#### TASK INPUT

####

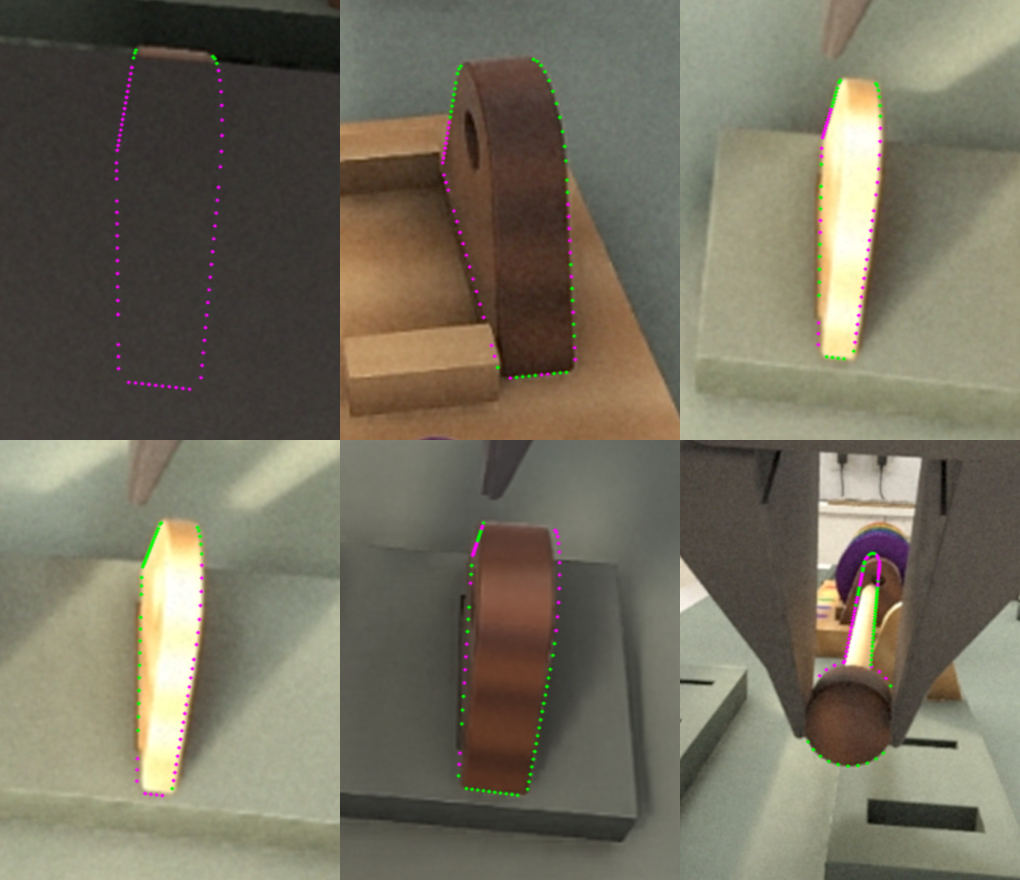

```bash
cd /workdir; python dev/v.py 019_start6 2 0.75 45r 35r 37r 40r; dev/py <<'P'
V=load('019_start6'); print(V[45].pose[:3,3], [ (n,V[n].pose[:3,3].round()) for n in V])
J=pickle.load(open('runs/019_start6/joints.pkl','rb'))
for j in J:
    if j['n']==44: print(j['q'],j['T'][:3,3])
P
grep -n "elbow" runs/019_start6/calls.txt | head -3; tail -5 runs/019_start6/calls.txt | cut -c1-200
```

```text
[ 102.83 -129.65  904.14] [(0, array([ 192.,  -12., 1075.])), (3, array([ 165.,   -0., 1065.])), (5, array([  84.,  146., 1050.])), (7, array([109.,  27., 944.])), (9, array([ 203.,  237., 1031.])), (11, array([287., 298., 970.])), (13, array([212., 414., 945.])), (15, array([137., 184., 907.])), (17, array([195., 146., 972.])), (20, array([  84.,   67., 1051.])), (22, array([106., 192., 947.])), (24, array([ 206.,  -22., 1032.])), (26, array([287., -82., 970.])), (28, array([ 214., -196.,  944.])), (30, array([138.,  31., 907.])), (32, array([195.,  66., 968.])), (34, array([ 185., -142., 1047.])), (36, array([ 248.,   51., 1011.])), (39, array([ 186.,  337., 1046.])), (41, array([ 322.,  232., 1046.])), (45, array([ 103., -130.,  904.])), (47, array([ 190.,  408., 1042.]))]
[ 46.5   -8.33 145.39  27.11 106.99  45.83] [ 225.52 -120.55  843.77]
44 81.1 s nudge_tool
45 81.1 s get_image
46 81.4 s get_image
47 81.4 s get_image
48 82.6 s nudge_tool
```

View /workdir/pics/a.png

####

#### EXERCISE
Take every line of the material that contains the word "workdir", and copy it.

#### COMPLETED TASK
cd /workdir; python dev/v.py 019_start6 2 0.75 45r 35r 37r 40r; dev/py <<'P'
View /workdir/pics/a.png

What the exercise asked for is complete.